MAPE	Linear Regression	Number of Hidden Nodes of Neural Network
		1	5	10	20
Training	9.61%	10.25%	8.78%	6.98%	7.54%
Test	11.35%	12.17%	10.36%	8.8%	11.35%

summarizes an analysis of the linear and nonlinear algorithms reviewed to predict the amount of power generated by the floating PV system. The linear regression prediction model showed a percentage error of 9.61–11.35%, and the neural network prediction model with five hidden nodes showed an error range of 8.78–10.36%. As a result, it was confirmed that the neural network prediction model, which was a nonlinear algorithm, showed 2.59% higher accuracy than the linear regression analysis prediction model, on average. The numbers of hidden nodes were set to one to twenty in the neural network algorithm, and it was confirmed that overfitting happened in twenty nodes and ten hidden nodes produced the best accurate results among them.

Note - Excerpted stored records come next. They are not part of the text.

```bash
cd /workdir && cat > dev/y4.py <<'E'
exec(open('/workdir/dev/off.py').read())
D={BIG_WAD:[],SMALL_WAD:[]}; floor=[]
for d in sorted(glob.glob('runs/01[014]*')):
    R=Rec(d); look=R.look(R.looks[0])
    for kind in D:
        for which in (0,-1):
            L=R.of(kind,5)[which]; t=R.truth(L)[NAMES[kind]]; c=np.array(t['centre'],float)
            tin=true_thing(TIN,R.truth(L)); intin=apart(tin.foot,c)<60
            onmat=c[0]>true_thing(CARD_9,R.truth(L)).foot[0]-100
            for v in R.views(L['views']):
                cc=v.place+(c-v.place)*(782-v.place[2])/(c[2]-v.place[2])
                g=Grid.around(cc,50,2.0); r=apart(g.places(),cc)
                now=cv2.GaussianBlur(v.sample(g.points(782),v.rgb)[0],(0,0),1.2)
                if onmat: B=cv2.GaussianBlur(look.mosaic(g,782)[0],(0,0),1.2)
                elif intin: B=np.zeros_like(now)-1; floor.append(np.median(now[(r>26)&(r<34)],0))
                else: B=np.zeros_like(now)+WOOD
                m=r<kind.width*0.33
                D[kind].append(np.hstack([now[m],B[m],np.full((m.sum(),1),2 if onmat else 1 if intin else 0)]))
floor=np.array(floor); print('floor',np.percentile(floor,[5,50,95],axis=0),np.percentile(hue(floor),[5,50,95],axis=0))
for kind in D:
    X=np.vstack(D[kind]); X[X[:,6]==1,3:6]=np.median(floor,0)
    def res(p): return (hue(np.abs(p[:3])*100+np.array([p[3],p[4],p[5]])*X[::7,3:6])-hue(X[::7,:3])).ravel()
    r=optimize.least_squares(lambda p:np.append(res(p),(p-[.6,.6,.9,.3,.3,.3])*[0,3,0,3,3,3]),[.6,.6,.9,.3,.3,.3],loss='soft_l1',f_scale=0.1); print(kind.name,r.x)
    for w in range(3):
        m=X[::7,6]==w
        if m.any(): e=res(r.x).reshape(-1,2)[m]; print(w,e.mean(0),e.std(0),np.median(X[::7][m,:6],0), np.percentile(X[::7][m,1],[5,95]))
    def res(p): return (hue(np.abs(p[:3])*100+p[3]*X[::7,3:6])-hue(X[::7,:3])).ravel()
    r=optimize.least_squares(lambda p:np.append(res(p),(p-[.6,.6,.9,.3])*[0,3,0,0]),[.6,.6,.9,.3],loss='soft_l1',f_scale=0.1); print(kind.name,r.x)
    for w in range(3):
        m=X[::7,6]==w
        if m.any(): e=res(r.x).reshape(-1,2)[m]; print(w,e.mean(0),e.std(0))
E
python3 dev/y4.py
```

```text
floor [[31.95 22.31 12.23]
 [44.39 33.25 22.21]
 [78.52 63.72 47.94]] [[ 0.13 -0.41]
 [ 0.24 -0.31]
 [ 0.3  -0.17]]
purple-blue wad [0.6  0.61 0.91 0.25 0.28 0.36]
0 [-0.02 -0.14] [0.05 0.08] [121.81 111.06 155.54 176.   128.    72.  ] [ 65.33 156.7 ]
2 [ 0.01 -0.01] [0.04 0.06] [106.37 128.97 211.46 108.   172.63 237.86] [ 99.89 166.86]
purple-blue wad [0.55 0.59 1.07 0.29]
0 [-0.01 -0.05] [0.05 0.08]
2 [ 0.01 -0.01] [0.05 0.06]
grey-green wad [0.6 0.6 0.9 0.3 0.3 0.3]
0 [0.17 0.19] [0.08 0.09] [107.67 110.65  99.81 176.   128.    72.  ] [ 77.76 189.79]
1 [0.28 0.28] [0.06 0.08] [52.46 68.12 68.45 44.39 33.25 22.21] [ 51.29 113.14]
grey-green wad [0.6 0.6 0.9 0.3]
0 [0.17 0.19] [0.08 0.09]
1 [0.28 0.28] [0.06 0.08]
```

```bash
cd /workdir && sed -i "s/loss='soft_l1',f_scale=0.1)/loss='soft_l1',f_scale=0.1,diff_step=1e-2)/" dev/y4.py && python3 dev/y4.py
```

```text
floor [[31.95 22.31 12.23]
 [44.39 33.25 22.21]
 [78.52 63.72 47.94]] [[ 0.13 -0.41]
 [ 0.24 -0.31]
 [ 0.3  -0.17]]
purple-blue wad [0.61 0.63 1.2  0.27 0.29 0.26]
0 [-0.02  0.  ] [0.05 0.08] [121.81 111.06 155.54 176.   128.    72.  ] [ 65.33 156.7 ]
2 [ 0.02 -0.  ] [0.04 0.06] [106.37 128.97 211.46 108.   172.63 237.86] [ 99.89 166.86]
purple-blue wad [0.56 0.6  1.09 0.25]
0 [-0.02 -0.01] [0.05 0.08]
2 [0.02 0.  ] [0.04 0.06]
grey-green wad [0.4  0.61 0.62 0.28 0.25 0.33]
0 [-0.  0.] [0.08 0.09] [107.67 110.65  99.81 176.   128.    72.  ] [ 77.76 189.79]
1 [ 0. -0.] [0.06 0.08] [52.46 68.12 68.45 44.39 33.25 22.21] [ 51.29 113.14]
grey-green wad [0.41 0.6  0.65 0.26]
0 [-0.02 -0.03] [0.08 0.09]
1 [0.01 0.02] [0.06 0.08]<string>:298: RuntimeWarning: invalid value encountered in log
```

In conclusion, the power generation must be calculated in the non-linear model and the number of hidden nodes should be taken into consideration so as not to have overfitting, as below.

5. Conclusions

In this study, the power-generation prediction model for a floating PV system using neural networks was compared and analyzed with one based on regression analysis. The summary of the characteristics of the floating solar power generation model verified in this study is as follows:

• The existing knowledge that the cooling effect and efficiency of the floating PV system increased with the evaporation of water from the surface was supplemented by more objective and concrete analyses. Based on the operation of two 2.5 kW land-based and floating PV systems installed near and on the water surface of the Boryeong Dam, Korea, respectively, the results were analyzed comparatively by applying a statistical probability method.
• During the period of analysis, the amount of solar irradiation for the land-based PV system was approximately 1.1% higher than that of the floating PV system; however, the average module temperature of the floating PV system was 4.9% lower than that of the land-based PV system.
• To analyze the reason behind the module temperature of the floating PV system being lower than that of the land-based PV system, the correlation between the module temperature difference and the air–water temperature, as well as the module temperature and wind speed, were analyzed. From the results, it was shown that there was a positive correlation between the module temperature difference and the land and water temperature difference, with a correlation coefficient of 0.6451. On the other hand, there was no correlation between the module temperature difference and the wind speed, with a correlation coefficient of 0.0032. Based on the operational data, the regression analysis method suggested a characteristic function that could predict the power generation, even considering solar radiation and module temperature.
• This study proved that the efficiency of a floating PV system was higher than that of a land-based PV system, owing to the cooling effect of water, although there are some differences, according to the environmental factors of the area. Using the water temperature characteristics, it was possible to predict the amount of electricity generated more accurately.
• In addition, the accuracy of the power generation prediction model using neural networks was approximately 2.91% higher than that of the regression analysis method. As a result of adjusting the hidden nodes in the neural network algorithm, it was confirmed that a neural network algorithm with ten hidden nodes was most suitable for calculating the amount of power generation.
• This paper is the result of utilizing 2.5 kW research equipment installed in the dams and nearby areas of South Korea. Therefore, as a result of this study, it is possible to more accurately predict the power generation of the floating PV system in an environment similar to these study conditions, such as installation locations, system scales and configurations, etc.